In January 2008, an Omaha-based commodity trader placed a $100-a-barrel bid for Oklahoma crude. "This is the big one," he declared of his transaction, which pushed the price of oil to an all-time high. Commodity analysts had a seemingly satisfying explanation for the historic surge: With its double-digit economic growth rates, China was pushing the world toward a state of resource scarcity and ever higher prices.
Elizabeth Economy and Michael Levi use this anecdote as the opening scene in "By All Means Necessary: How China's Resource Quest Is Changing the World," a mostly dry but wide-ranging and richly informed look at how the rapid growth of the world's most-populous country is affecting the global economy. Yet the oil trader's story is deployed merely to be knocked down, as the authors show how well markets have accommodated the new demand. For all the talk of Beijing locking up supplies, China's share of the world's oil, by historical standards, isn't especially remarkable.
According to the authors, in other words, China's supposedly pending economic takeover of the world's resources is more hype than reality. Ms. Economy and Mr. Levi, both senior fellows at the Council on Foreign Relations, range from commodity to commodity and sector to sector to show that China's economy and culture are being changed at least as much by the world as China is exerting transformative change upon it. As this process unfolds, they argue, many of the West's worst fears about the rise of a state-capitalist juggernaut will dissipate.
Even before they get very far with China, the authors draw a useful analogy with another Asian giant: Japan. In the 1950s and '60s, that country posted growth rates similar to China's today. "Japanese oil imports accounted for a considerably larger part of the world market than Chinese imports do today," they write. "Japan boosted its share of world steel production, the main source of demand for iron ore, from 6 percent in 1960 to 17 percent by 1973, nearly passing the United States, and spurring a demand for iron ore imports that greatly exceeded U.S. demand." And yet, they add, "Australia did not become a Japanese mine," as many at the time had darkly predicted.
Matters with China will follow much the same pattern, Ms. Economy and Mr. Levi suggest. Talk of the country taking over big natural-resource players in Africa and elsewhere is mostly unfounded; China won't be governing countries like South Sudan merely because it has invested heavily there. For starters, there is little evidence that China seeks direct control over energy sources abroad.

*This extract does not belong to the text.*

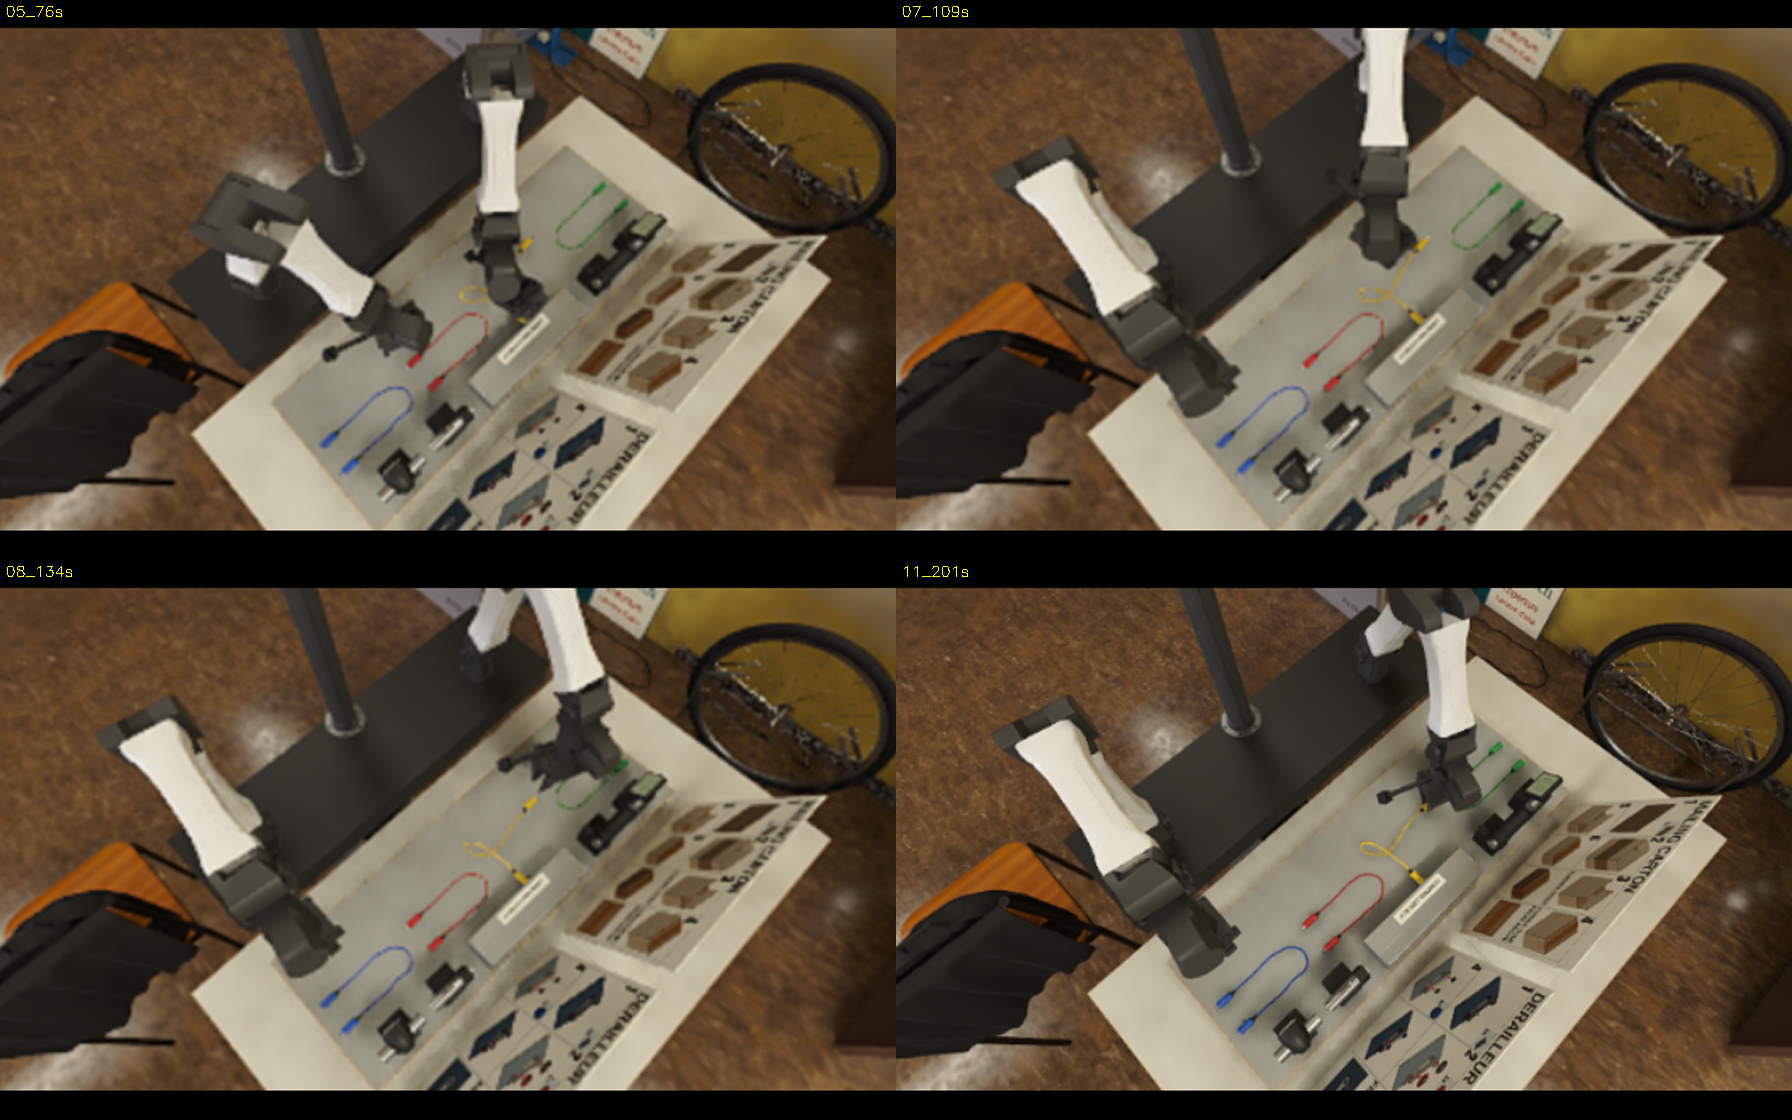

Far from developing captive sources, China's big state oil companies, for example, sell most of their supplies on the open market. These companies, moreover, have been constrained by a variety of responses from producing countries. In big Western markets like the United States, Canada and Australia, a combination of regulations and political attitudes have often thwarted Chinese ambitions to take controlling stakes in strategic industries or companies.
In Central Asia, China has become a big player quickly, but it was late to a game still mostly played by Russian rules that govern the supply and transport of oil and gas. In neighboring Mongolia, a fear of becoming dependent on China has brought a wide range of measures, from tough rules on investment and immigration to the odd decision to build a railroad that uses a different gauge from that of its neighbor.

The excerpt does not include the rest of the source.